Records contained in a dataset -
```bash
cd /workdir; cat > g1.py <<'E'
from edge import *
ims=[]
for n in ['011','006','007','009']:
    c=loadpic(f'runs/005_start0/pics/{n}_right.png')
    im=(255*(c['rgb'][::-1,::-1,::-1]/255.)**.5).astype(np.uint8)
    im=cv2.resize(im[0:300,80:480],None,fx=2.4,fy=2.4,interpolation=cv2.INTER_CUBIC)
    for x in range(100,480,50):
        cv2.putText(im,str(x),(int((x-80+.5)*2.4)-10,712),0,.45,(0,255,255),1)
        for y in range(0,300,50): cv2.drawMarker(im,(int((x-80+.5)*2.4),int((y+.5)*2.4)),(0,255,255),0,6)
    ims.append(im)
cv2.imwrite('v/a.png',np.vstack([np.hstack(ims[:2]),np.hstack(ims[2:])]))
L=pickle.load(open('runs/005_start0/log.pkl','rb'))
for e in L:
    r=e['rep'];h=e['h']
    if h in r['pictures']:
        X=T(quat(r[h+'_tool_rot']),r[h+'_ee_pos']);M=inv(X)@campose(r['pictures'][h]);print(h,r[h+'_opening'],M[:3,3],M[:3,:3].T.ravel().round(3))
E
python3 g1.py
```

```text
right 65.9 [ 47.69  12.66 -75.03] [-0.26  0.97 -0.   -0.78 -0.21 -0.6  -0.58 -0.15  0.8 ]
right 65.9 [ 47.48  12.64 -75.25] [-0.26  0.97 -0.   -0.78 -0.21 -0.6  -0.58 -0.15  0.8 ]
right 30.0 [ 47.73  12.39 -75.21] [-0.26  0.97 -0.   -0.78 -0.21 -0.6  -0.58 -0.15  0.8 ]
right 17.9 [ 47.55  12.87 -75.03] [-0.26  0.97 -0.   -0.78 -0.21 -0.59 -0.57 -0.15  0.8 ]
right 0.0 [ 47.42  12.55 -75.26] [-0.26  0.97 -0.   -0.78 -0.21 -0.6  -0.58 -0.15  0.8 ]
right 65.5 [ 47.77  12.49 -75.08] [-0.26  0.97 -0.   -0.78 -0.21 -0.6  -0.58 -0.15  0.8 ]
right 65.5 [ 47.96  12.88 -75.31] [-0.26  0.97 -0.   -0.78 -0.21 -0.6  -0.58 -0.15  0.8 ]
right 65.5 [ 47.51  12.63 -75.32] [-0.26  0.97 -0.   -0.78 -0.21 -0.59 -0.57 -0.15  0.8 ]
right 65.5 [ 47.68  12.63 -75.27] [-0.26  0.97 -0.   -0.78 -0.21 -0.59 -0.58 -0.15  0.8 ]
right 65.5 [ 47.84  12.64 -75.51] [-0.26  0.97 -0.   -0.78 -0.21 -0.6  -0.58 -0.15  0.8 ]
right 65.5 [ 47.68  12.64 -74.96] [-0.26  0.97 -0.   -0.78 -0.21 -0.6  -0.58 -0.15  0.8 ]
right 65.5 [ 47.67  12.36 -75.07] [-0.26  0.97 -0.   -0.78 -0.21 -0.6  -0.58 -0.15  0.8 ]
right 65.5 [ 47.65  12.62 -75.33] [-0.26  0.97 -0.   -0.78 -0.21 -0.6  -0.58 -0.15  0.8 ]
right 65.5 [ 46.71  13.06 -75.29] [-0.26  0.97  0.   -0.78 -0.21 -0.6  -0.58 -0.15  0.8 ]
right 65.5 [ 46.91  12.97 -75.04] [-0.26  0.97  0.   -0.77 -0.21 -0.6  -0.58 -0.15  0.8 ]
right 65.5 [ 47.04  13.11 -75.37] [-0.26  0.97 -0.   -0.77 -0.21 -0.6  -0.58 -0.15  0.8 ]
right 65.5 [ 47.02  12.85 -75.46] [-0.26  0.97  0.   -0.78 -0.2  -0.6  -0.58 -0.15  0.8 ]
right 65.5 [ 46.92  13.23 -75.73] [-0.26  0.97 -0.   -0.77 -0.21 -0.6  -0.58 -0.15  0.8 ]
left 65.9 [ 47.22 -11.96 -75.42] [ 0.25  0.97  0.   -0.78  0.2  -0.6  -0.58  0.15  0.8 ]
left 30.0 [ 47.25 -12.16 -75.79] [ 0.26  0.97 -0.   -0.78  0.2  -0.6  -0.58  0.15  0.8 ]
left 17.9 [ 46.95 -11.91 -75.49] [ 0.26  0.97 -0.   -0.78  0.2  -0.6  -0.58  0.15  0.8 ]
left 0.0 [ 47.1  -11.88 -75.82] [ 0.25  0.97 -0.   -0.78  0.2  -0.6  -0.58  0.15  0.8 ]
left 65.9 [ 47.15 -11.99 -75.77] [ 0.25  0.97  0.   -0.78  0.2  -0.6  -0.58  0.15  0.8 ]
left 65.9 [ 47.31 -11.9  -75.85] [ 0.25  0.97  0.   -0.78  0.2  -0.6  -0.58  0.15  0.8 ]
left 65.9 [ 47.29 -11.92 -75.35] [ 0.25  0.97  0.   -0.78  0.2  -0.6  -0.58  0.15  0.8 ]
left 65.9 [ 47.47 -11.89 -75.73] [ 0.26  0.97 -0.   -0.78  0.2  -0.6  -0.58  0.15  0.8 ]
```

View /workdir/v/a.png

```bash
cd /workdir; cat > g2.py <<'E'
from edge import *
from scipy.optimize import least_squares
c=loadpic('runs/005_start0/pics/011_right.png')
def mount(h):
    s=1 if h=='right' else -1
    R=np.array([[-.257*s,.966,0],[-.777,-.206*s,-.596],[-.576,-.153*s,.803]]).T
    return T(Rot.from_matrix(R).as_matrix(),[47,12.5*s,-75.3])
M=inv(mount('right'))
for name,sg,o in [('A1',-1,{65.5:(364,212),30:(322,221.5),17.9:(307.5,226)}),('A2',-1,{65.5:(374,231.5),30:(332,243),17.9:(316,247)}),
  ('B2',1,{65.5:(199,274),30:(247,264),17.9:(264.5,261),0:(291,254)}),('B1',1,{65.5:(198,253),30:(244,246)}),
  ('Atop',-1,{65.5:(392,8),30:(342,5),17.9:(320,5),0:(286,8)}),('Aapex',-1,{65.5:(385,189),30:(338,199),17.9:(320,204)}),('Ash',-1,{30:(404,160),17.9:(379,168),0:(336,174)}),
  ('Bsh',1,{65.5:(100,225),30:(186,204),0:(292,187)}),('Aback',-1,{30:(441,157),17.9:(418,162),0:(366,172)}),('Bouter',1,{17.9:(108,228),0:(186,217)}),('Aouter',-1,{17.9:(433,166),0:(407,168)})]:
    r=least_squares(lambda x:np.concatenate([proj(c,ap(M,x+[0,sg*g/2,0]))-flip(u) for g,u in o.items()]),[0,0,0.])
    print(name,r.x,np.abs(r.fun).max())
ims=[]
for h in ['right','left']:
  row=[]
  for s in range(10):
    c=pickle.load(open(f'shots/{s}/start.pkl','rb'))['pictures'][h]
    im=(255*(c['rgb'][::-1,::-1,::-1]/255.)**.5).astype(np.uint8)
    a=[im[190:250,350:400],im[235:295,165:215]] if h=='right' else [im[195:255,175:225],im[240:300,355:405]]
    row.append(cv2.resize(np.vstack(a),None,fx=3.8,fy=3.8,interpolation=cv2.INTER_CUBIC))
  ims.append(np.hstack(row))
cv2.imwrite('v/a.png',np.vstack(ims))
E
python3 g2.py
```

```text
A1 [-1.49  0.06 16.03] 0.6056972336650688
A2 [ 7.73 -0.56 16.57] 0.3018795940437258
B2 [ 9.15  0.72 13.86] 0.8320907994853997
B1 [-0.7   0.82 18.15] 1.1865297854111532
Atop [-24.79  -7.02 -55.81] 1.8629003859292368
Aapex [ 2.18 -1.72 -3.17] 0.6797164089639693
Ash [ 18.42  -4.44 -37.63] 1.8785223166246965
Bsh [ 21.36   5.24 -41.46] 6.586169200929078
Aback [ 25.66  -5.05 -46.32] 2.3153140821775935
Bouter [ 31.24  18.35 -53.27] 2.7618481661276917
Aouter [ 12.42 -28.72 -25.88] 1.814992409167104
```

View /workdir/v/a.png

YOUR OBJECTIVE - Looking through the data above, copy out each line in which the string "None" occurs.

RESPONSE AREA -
    im=cv2.resize(im[0:300,80:480],None,fx=2.4,fy=2.4,interpolation=cv2.INTER_CUBIC)
    row.append(cv2.resize(np.vstack(a),None,fx=3.8,fy=3.8,interpolation=cv2.INTER_CUBIC))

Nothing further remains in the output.